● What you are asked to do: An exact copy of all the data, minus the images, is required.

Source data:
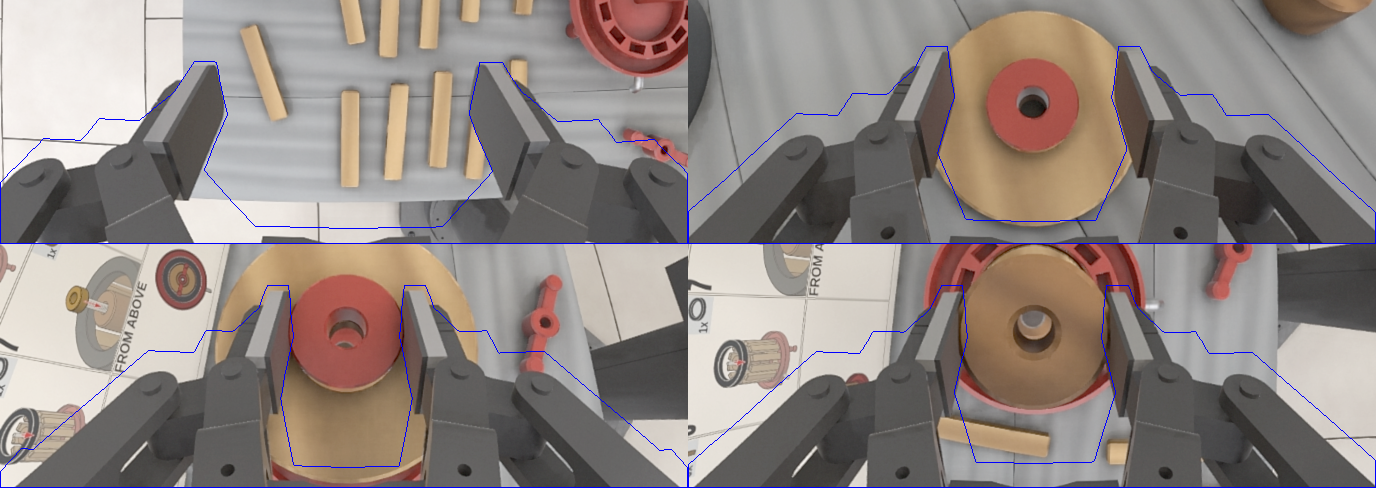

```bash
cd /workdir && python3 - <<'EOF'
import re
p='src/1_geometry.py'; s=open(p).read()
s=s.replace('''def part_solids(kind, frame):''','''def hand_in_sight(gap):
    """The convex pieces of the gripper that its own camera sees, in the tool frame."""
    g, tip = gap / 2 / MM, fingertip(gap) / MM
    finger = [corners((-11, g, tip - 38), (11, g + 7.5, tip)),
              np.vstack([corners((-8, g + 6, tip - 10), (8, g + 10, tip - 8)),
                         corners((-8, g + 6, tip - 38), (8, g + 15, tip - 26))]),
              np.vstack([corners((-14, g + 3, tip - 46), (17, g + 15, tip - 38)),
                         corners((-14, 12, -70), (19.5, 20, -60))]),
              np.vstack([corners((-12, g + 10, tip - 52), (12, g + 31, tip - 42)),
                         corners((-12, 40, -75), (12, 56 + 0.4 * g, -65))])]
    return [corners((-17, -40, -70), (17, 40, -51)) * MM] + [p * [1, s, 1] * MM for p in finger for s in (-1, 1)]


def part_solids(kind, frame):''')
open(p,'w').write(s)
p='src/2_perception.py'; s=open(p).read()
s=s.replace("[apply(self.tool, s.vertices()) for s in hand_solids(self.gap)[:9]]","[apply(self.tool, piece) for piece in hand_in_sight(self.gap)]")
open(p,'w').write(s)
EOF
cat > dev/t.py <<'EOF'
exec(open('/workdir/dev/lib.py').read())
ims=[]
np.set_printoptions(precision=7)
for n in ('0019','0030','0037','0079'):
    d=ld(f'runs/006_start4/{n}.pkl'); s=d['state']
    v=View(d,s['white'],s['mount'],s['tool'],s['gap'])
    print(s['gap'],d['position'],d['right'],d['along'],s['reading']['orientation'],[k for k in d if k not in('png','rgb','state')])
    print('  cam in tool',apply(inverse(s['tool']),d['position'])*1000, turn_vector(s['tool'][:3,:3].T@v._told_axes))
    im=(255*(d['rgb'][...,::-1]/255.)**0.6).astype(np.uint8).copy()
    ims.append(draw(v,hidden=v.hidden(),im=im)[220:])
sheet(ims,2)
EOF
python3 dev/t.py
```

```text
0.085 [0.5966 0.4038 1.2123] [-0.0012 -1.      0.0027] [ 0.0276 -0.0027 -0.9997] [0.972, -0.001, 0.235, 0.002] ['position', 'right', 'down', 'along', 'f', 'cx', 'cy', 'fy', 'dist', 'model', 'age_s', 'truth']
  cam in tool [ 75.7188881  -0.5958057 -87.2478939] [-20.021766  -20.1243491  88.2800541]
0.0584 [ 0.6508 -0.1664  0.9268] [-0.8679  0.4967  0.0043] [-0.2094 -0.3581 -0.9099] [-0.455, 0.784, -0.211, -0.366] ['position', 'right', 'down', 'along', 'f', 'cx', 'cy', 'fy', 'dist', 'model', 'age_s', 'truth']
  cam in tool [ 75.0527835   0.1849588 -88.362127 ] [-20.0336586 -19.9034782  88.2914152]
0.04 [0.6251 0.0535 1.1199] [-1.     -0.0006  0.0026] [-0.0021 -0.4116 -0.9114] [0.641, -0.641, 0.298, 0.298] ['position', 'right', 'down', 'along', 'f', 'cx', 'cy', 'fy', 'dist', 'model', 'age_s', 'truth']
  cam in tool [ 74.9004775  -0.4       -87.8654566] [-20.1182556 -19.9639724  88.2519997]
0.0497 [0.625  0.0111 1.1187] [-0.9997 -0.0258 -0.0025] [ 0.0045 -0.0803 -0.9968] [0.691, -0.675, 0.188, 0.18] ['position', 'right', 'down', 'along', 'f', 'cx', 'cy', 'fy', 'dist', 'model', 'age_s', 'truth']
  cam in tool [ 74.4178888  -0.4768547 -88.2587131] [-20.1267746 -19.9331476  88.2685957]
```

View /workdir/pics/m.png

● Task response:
```bash
cd /workdir && python3 - <<'EOF'
import re
p='src/1_geometry.py'; s=open(p).read()
s=s.replace('''def part_solids(kind, frame):''','''def hand_in_sight(gap):
    """The convex pieces of the gripper that its own camera sees, in the tool frame."""
    g, tip = gap / 2 / MM, fingertip(gap) / MM
    finger = [corners((-11, g, tip - 38), (11, g + 7.5, tip)),
              np.vstack([corners((-8, g + 6, tip - 10), (8, g + 10, tip - 8)),
                         corners((-8, g + 6, tip - 38), (8, g + 15, tip - 26))]),
              np.vstack([corners((-14, g + 3, tip - 46), (17, g + 15, tip - 38)),
                         corners((-14, 12, -70), (19.5, 20, -60))]),
              np.vstack([corners((-12, g + 10, tip - 52), (12, g + 31, tip - 42)),
                         corners((-12, 40, -75), (12, 56 + 0.4 * g, -65))])]
    return [corners((-17, -40, -70), (17, 40, -51)) * MM] + [p * [1, s, 1] * MM for p in finger for s in (-1, 1)]


def part_solids(kind, frame):''')
open(p,'w').write(s)
p='src/2_perception.py'; s=open(p).read()
s=s.replace("[apply(self.tool, s.vertices()) for s in hand_solids(self.gap)[:9]]","[apply(self.tool, piece) for piece in hand_in_sight(self.gap)]")
open(p,'w').write(s)
EOF
cat > dev/t.py <<'EOF'
exec(open('/workdir/dev/lib.py').read())
ims=[]
np.set_printoptions(precision=7)
for n in ('0019','0030','0037','0079'):
    d=ld(f'runs/006_start4/{n}.pkl'); s=d['state']
    v=View(d,s['white'],s['mount'],s['tool'],s['gap'])
    print(s['gap'],d['position'],d['right'],d['along'],s['reading']['orientation'],[k for k in d if k not in('png','rgb','state')])
    print('  cam in tool',apply(inverse(s['tool']),d['position'])*1000, turn_vector(s['tool'][:3,:3].T@v._told_axes))
    im=(255*(d['rgb'][...,::-1]/255.)**0.6).astype(np.uint8).copy()
    ims.append(draw(v,hidden=v.hidden(),im=im)[220:])
sheet(ims,2)
EOF
python3 dev/t.py
```

```text
0.085 [0.5966 0.4038 1.2123] [-0.0012 -1.      0.0027] [ 0.0276 -0.0027 -0.9997] [0.972, -0.001, 0.235, 0.002] ['position', 'right', 'down', 'along', 'f', 'cx', 'cy', 'fy', 'dist', 'model', 'age_s', 'truth']
  cam in tool [ 75.7188881  -0.5958057 -87.2478939] [-20.021766  -20.1243491  88.2800541]
0.0584 [ 0.6508 -0.1664  0.9268] [-0.8679  0.4967  0.0043] [-0.2094 -0.3581 -0.9099] [-0.455, 0.784, -0.211, -0.366] ['position', 'right', 'down', 'along', 'f', 'cx', 'cy', 'fy', 'dist', 'model', 'age_s', 'truth']
  cam in tool [ 75.0527835   0.1849588 -88.362127 ] [-20.0336586 -19.9034782  88.2914152]
0.04 [0.6251 0.0535 1.1199] [-1.     -0.0006  0.0026] [-0.0021 -0.4116 -0.9114] [0.641, -0.641, 0.298, 0.298] ['position', 'right', 'down', 'along', 'f', 'cx', 'cy', 'fy', 'dist', 'model', 'age_s', 'truth']
  cam in tool [ 74.9004775  -0.4       -87.8654566] [-20.1182556 -19.9639724  88.2519997]
0.0497 [0.625  0.0111 1.1187] [-0.9997 -0.0258 -0.0025] [ 0.0045 -0.0803 -0.9968] [0.691, -0.675, 0.188, 0.18] ['position', 'right', 'down', 'along', 'f', 'cx', 'cy', 'fy', 'dist', 'model', 'age_s', 'truth']
  cam in tool [ 74.4178888  -0.4768547 -88.2587131] [-20.1267746 -19.9331476  88.2685957]
```

View /workdir/pics/m.png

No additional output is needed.